The One Thing: The surprisingly simple truth behind extraordinary results
By Gary Keller
If you’ve read (and liked) books like Essentialism, then you’ll love this book and its message on narrowing your focus. If 80/20 appeals to you then this book takes it even further than that!
I love the “lies between you and success” that the book covers, in particular “multitasking” and it being an absolute myth.
Interestingly the author points out that the word multitasking came from computer terms – and it meant multiple tasks sharing one resource (the CPU) it was never meant to apply to humans! I know myself that whenever I try and go through the day trying to flick between emails and reports and everything else that I end up getting nothing done by the end of the day!
The author also makes the point (through a quote from the Australian Prime Minister) that “the things which are most important don’t always scream the loudest.” I completely agree and in my team at work we always try and work to these two questions – 1. what’s urgent? 2. What’s important? You’ll find that these two things seldom match up.
I also like how it also offers practical tips on how to go about leading a life of focus – rather than just the benefits of doing it. The authors answer to this is to embrace the idea of using a “focusing question” in your life. This will help you find your one starting point, your one thing to focus on.
The question is this:
The Focusing Question collapses all possible questions into one: “What’s the ONE Thing I can do / such that by doing it / everything else will be easier or unnecessary?”
It’s useful to note here that the author talks about finding your one thing in different areas (rather than one thing for your entire life). For example you might have a one thing in the areas of money, health, relationships, happiness, work and so on. Again I love this approach, more so than other books which seem to hint that you need to have one huge all consuming passion in life.
Advice from The One Thing
(all quotes directly from the book)
“One thing. Just one thing. You stick to that and everything else don’t mean sh*t.”
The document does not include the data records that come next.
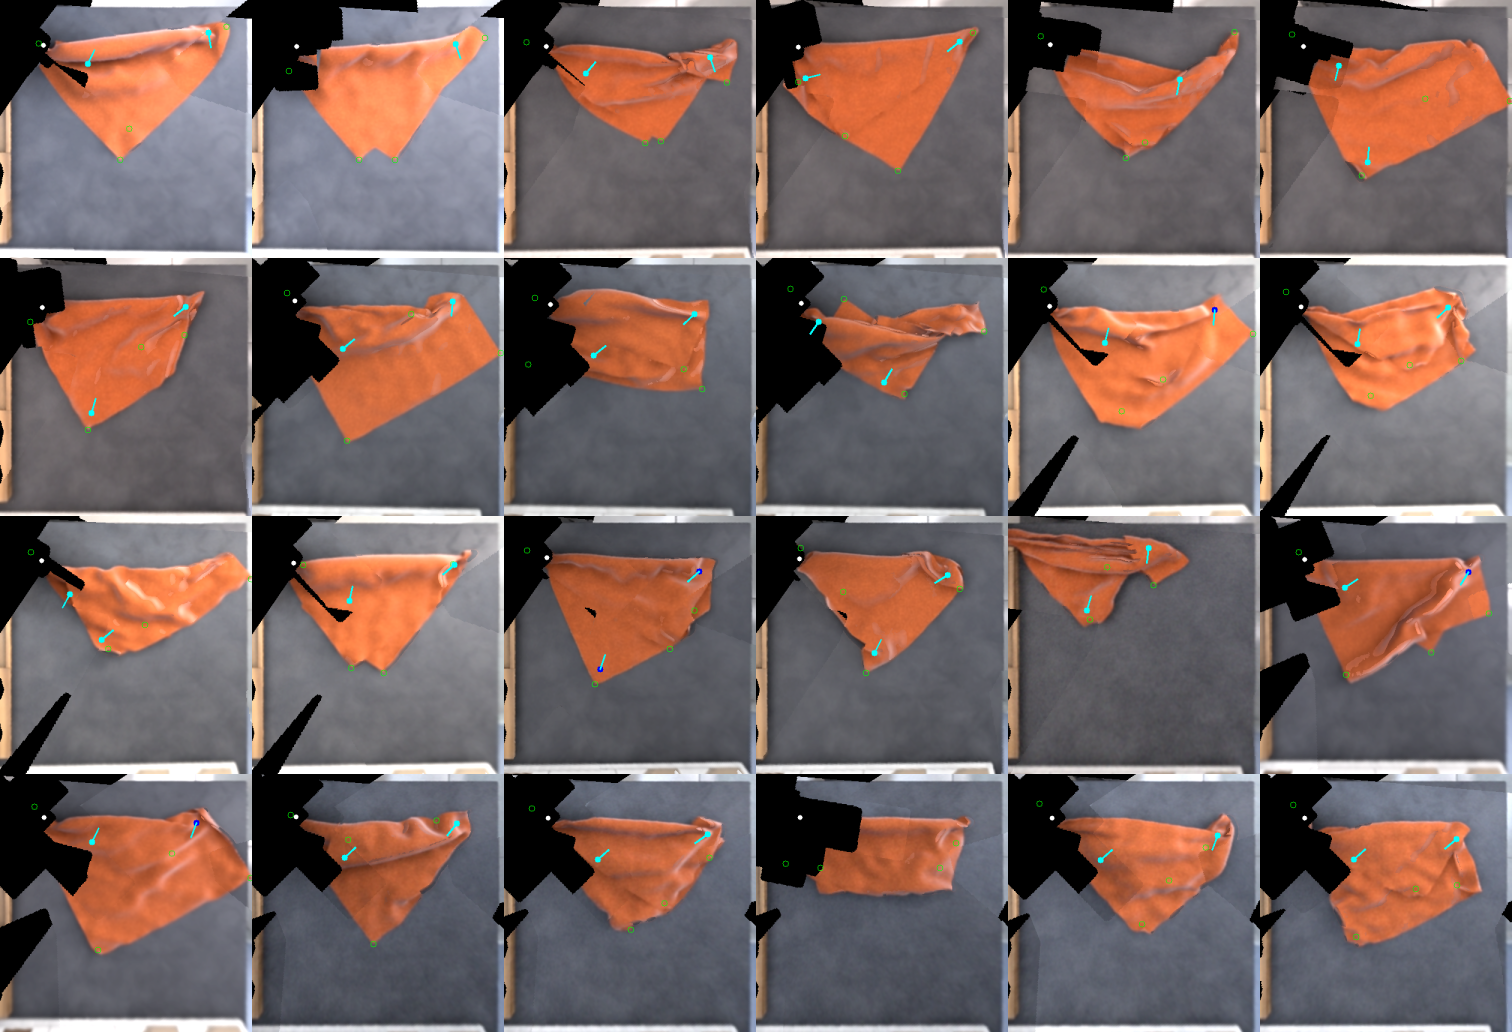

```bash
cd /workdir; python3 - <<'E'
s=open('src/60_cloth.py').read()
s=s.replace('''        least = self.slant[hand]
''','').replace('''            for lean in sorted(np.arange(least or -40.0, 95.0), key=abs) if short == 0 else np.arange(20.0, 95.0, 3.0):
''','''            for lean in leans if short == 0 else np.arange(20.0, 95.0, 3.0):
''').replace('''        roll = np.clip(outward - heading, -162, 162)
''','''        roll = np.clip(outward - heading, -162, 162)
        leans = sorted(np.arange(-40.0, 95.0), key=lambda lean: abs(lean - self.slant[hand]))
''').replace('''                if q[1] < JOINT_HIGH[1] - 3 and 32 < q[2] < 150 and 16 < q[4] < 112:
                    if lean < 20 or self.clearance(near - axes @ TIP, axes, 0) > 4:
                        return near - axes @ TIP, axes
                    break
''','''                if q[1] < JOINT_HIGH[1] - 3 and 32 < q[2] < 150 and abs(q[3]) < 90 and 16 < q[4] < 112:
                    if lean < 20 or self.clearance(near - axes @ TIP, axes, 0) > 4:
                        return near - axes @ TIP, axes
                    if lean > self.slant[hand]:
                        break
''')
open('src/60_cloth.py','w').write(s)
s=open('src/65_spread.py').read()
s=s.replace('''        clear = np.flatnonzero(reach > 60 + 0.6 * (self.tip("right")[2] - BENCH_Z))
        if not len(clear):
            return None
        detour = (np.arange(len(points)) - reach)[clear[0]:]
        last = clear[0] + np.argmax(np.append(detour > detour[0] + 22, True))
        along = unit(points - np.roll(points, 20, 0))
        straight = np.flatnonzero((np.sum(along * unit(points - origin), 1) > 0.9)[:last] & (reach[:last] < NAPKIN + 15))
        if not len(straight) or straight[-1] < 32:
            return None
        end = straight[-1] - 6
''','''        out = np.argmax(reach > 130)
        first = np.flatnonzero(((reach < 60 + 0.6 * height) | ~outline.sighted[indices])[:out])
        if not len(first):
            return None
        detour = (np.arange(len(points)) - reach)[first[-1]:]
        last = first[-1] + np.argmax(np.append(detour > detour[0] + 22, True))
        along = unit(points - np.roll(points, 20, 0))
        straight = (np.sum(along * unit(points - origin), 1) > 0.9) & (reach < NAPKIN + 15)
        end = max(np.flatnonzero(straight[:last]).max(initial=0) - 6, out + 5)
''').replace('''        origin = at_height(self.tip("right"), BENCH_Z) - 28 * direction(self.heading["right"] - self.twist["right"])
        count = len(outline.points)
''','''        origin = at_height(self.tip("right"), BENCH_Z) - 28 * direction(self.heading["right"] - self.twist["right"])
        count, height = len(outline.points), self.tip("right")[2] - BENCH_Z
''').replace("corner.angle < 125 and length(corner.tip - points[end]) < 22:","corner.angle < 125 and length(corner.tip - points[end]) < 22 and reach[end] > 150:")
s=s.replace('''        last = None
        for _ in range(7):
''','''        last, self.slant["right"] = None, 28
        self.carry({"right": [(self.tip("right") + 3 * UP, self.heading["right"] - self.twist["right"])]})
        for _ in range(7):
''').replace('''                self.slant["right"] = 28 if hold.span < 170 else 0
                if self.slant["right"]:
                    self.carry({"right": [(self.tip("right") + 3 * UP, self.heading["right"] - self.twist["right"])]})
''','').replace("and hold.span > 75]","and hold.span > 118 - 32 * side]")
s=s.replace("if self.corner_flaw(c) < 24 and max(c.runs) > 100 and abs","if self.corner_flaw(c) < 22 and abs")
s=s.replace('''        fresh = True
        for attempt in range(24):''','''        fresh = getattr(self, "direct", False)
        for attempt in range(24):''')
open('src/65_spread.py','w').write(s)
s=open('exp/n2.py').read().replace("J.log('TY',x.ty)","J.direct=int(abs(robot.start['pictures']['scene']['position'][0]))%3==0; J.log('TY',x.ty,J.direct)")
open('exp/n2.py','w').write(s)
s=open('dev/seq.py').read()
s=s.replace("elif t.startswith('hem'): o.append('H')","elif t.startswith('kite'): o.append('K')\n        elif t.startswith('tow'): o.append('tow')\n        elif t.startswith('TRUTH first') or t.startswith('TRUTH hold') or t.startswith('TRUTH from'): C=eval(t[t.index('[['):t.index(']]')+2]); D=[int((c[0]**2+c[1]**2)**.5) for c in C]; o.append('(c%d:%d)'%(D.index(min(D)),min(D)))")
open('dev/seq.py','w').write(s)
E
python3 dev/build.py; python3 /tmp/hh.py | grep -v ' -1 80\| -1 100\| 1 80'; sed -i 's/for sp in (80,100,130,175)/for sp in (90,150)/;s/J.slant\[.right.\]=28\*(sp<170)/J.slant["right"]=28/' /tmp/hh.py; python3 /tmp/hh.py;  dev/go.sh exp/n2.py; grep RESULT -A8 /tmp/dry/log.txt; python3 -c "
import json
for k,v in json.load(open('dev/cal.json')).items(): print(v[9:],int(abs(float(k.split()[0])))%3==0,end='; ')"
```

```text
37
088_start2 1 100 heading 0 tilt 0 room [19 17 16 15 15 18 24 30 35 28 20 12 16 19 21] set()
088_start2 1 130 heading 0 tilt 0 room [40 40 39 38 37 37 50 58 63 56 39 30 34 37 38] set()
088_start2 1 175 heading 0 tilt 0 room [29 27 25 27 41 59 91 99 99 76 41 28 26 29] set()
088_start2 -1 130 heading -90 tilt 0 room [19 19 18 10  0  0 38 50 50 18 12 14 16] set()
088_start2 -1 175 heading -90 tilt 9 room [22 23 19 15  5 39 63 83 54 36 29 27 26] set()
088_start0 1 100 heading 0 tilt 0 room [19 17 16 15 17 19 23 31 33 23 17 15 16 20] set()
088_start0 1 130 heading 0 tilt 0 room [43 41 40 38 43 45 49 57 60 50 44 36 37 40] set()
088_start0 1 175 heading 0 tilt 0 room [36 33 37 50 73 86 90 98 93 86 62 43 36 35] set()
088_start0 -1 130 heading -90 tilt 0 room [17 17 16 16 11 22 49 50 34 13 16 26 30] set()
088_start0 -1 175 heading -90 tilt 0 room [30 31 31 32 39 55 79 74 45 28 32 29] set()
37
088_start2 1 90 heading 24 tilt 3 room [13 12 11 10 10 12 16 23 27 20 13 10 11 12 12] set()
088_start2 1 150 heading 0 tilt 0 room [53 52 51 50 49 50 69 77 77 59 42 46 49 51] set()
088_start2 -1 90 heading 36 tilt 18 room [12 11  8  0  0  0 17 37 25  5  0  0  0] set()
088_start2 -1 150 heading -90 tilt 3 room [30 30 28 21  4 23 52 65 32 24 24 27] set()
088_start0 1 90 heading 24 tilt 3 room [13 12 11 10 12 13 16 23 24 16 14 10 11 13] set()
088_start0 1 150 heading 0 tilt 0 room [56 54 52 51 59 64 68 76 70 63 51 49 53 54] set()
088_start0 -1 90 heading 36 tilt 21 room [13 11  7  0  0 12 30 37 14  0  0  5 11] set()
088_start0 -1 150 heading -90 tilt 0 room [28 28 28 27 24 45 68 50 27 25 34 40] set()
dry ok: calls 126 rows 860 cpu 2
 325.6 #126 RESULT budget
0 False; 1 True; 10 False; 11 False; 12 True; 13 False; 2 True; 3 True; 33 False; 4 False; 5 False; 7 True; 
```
“Where I’d had huge success, I had narrowed my concentration to one thing, and where my success varied, my focus had too. And the light came on.”
“Highly successful people know this. So every day they line up their priorities anew, find the lead domino, and whack away at it until it falls.”
“I want you to take Pareto’s Principle to an extreme. I want you to go small by identifying the 20 percent, and then I want you to go even smaller by finding the vital few of the vital few.”
“Don’t get trapped in the “check off” game. If we believe things don’t matter equally, we must act accordingly. We can’t fall prey to the notion that everything has to be done, that checking things off our list is what success is all about.”
“Researchers estimate that workers are interrupted every 11 minutes and then spend almost a third of their day recovering from these distractions.”
“The secret of getting ahead is getting started. The secret to getting started is breaking your complex overwhelming tasks into small manageable tasks and then starting on the first one.”
“How we phrase the questions we ask ourselves determines the answers that eventually become our life.”